The preface, with Poe’s changes made in 1849, is reproduced on p. 579. The pieces reprinted, all of which had previously been published in periodicals, are, in this order: The Raven [J]; The Valley of Unrest [E]; Bridal Ballad [E]; The Sleeper [H]; The Coliseum [J]; Lenore [F]; Catholic Hymn [Hymn, G]; Israfel [F]; Dream-land [C]; Sonnet — to Zante [To Zante, E]; The City in the Sea [E]; To One in Paradise [M]; Eulalie — A Song [E]; To F——s S. O——d [To Frances S. Osgood, F]; To F—— [To Frances, E]; Sonnet — Silence [F]; The Conqueror Worm [F]; The Haunted Palace [J]; Scenes from “Politian” [D]. POEMS WRITTEN IN YOUTH: Sonnet — To Science [J]; Al Aaraaf [K]; Tamerlane [H]; A Dream [E]; Romance [G]; Fairyland [H]; To —— [To (Elmira), D]; To the River — [To the River (Po) G]; The Lake — — To — — [The Lake, F]; Song [F]; To Helen [F]. Before POEMS WRITTEN IN YOUTH there is a note reading:

Private reasons — some of which have reference to the sin of plagiarism, and others to the date of Tennyson’s first poems — have induced me, after some hesitation, to republish these, the crude compositions of my earliest boyhood. They are printed verbatim — without alteration from the original edition — the date of which is too remote to be judiciously acknowledged. E. A. P.

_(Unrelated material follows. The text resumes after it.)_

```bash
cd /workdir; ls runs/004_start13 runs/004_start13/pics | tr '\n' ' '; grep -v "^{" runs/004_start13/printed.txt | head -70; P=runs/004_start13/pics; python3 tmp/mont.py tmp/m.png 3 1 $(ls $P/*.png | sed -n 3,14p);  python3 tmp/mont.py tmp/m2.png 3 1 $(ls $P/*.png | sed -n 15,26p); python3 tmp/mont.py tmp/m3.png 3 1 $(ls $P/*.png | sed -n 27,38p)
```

The earlier poems were certainly not printed verbatim, although changes in the two longest were not numerous. The reference to plagiarism was called forth by John Forster’s pointless remark, in reviewing Griswold’s Poets and Poetry of America in the London Foreign Quarterly Review, January 1844, that “The Haunted Palace” was indebted to Tennyson’s “Deserted House.”

—— [Whitman copy]. This is the copy of The Raven and Other Poems (1845), bound with the Tales (1845) and issued by Wiley and Putnam in 1846, that Poe gave to Helen Whitman. It has a manuscript change, “Stannard” added, in the title of “To Helen” [H]. This copy is now owned by Mr. H. Bradley Martin.

—— [The J. Lorimer Graham copy with revisions as late as 1849]. This celebrated copy of The Raven and Other Poems (1845) contains manuscript revisions by Poe — some clearly very late — of the Preface and fourteen other pieces. The book came into Griswold’s hands too late for use in his edition of the Works. It was sold by his estate and acquired by James Lorimer Graham, whose widow gave it to the library of the Century Club, New York; it is now in the Miriam Lutcher Stark Library at the University of Texas. I edited a reproduction for The Facsimile Text Society in 1942. The poems ­[page 582:] affected are: The Raven [S]; Bridal Ballad [F]; The Sleeper [J]; The Coliseum [L]; Lenore [J]; Hymn [H]; Israfel [G]; Dreamland [E]; The City in the Sea [F]; To One in Paradise [N]; Eulalie [G]; The Conqueror Worm [J]; The Haunted Palace [M]; Politian [D].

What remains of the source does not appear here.